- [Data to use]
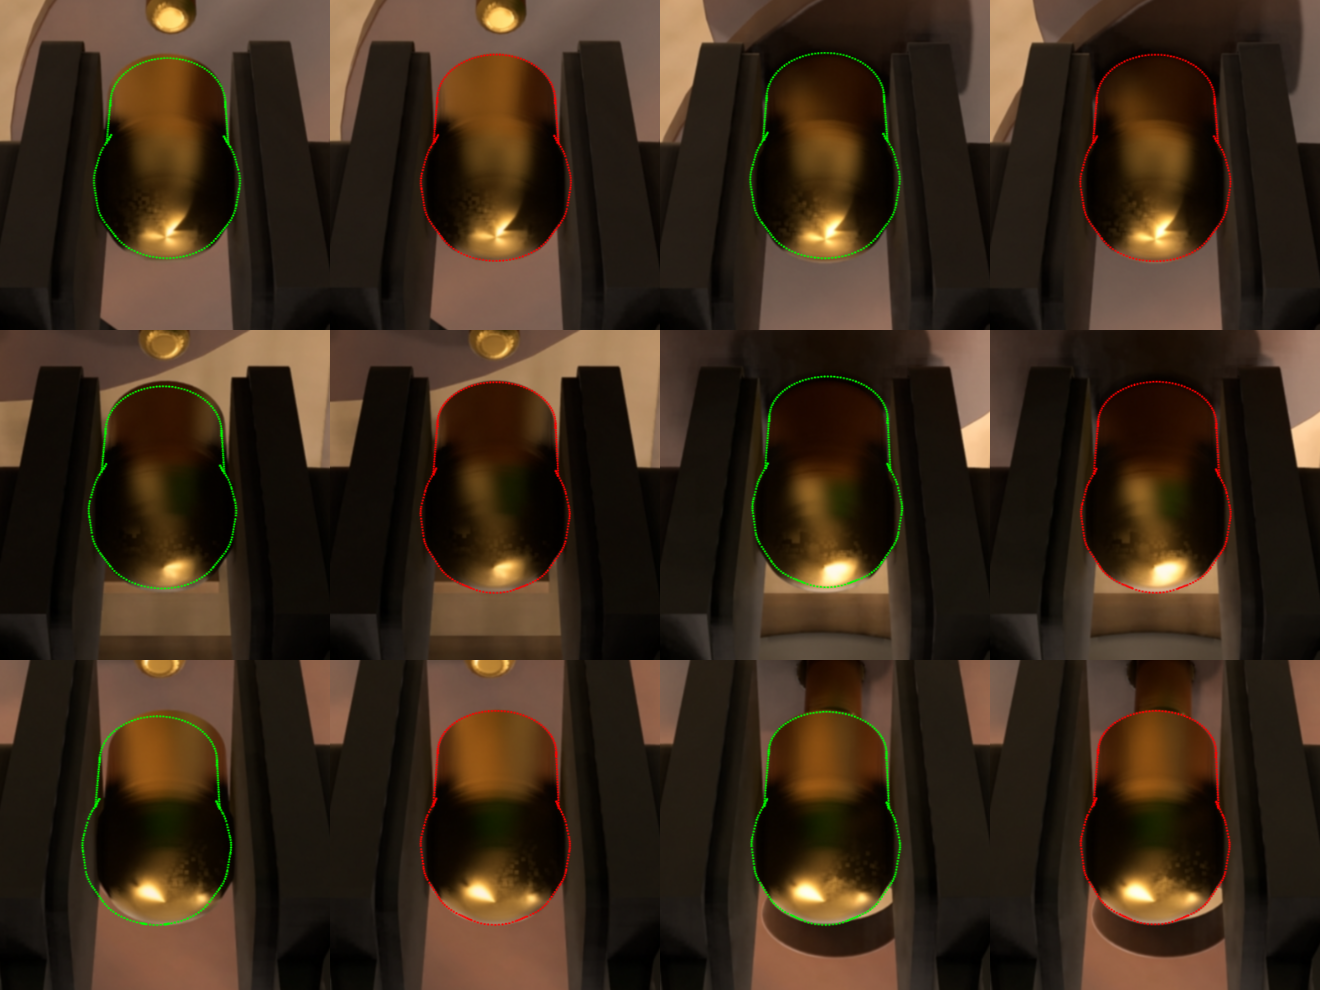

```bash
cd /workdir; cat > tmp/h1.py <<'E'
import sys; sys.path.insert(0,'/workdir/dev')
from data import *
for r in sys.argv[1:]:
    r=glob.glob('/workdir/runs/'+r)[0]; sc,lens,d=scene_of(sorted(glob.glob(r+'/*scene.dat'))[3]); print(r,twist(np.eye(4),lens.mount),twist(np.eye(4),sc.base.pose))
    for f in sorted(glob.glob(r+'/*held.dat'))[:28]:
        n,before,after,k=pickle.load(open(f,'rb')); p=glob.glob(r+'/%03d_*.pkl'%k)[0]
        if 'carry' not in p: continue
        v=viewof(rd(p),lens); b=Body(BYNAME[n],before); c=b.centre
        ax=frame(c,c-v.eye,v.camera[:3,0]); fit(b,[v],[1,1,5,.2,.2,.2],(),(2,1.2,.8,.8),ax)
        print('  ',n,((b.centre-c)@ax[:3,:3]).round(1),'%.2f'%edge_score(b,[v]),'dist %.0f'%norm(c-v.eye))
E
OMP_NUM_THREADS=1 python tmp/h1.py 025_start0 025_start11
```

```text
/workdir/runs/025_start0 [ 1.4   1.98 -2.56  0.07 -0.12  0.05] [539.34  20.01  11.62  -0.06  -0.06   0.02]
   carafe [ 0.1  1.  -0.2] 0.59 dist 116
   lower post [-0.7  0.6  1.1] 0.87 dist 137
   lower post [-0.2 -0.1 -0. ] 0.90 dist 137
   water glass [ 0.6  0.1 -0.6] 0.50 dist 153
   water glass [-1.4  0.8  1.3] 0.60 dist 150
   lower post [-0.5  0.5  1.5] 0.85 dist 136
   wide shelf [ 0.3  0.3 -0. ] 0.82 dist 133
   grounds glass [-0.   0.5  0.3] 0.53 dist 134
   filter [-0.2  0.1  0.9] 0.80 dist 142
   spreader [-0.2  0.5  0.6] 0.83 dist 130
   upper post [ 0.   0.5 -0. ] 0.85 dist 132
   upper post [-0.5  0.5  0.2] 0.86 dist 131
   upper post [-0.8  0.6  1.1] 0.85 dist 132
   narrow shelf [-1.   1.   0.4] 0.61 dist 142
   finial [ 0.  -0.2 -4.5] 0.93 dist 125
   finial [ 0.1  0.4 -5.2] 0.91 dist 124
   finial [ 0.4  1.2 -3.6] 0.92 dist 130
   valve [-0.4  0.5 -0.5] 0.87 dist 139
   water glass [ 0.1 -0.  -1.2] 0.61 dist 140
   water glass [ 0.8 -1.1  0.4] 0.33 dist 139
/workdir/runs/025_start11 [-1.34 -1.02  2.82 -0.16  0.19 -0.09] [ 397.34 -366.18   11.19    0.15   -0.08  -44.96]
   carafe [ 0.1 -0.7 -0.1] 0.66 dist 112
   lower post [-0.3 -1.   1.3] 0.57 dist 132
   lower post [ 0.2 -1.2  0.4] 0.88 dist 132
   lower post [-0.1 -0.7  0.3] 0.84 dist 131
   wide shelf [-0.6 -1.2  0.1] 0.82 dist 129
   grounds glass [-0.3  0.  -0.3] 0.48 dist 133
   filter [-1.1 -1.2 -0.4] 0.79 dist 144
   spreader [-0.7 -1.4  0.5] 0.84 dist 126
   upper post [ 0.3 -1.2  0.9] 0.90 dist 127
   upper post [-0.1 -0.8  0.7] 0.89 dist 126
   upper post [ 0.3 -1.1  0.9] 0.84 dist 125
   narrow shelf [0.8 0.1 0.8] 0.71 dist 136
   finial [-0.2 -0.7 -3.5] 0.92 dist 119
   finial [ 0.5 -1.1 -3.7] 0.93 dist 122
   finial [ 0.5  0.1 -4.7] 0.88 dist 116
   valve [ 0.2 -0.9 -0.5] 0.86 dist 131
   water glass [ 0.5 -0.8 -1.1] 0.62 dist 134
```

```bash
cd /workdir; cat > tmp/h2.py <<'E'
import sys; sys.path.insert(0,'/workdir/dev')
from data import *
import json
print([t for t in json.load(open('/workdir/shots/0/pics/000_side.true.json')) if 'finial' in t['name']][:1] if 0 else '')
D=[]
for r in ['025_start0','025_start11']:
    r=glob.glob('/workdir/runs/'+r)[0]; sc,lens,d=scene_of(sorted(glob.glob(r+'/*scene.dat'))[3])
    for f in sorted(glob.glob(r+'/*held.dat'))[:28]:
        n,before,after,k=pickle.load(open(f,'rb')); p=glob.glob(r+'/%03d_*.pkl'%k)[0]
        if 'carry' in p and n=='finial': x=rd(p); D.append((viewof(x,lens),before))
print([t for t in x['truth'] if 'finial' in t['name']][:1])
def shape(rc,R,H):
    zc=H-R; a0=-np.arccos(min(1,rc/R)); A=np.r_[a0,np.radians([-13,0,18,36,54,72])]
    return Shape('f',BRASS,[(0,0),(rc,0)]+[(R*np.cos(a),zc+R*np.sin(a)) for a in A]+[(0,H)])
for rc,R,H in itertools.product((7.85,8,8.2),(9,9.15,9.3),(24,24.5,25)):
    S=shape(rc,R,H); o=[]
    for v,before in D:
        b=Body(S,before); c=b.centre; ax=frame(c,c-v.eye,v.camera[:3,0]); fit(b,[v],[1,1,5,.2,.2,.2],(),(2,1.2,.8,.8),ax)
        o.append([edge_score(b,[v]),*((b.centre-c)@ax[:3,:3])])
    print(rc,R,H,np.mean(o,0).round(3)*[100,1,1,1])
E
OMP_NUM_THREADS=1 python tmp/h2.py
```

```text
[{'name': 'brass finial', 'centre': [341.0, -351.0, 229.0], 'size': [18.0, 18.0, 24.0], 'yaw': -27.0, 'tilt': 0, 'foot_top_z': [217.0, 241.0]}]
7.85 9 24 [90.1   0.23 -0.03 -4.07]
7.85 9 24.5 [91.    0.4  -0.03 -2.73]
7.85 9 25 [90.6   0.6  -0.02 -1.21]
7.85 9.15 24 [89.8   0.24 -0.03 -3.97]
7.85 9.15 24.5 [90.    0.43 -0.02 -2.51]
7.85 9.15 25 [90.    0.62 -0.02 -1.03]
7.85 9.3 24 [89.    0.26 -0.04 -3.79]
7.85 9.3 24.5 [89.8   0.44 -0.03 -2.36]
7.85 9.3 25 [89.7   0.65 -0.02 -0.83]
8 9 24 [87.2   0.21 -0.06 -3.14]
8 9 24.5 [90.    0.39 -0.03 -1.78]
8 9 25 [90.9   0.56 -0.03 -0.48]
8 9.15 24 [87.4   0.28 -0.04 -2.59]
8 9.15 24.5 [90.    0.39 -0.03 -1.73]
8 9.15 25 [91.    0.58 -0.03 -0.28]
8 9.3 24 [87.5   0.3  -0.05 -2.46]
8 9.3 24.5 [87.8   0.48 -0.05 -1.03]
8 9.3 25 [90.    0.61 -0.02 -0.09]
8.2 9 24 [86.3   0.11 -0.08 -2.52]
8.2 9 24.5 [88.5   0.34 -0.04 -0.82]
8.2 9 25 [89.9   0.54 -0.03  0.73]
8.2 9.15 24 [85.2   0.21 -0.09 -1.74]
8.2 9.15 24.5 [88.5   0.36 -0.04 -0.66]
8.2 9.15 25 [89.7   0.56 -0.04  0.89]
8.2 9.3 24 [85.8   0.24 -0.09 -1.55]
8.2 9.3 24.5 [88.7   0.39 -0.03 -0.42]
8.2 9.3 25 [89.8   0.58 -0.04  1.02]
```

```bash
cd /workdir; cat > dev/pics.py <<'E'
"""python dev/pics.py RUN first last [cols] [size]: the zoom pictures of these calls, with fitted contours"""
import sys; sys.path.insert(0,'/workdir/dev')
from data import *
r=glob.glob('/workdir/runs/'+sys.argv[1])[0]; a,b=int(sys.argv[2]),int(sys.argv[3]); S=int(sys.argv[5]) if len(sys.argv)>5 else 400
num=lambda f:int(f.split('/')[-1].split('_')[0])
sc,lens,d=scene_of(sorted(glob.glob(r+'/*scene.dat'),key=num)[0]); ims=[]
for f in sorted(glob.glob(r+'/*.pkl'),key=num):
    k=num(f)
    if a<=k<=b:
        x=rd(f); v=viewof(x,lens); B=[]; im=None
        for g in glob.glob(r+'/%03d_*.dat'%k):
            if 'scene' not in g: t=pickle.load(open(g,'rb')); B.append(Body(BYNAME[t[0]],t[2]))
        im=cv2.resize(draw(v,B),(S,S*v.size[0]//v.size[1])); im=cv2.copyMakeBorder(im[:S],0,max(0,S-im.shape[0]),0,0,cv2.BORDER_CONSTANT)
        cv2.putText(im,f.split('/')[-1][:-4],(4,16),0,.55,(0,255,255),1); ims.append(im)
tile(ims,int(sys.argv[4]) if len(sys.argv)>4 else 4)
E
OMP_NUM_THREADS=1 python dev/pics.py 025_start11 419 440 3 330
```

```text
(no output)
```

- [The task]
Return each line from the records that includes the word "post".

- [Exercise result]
   lower post [-0.7  0.6  1.1] 0.87 dist 137
   lower post [-0.2 -0.1 -0. ] 0.90 dist 137
   lower post [-0.5  0.5  1.5] 0.85 dist 136
   upper post [ 0.   0.5 -0. ] 0.85 dist 132
   upper post [-0.5  0.5  0.2] 0.86 dist 131
   upper post [-0.8  0.6  1.1] 0.85 dist 132
   lower post [-0.3 -1.   1.3] 0.57 dist 132
   lower post [ 0.2 -1.2  0.4] 0.88 dist 132
   lower post [-0.1 -0.7  0.3] 0.84 dist 131
   upper post [ 0.3 -1.2  0.9] 0.90 dist 127
   upper post [-0.1 -0.8  0.7] 0.89 dist 126
   upper post [ 0.3 -1.1  0.9] 0.84 dist 125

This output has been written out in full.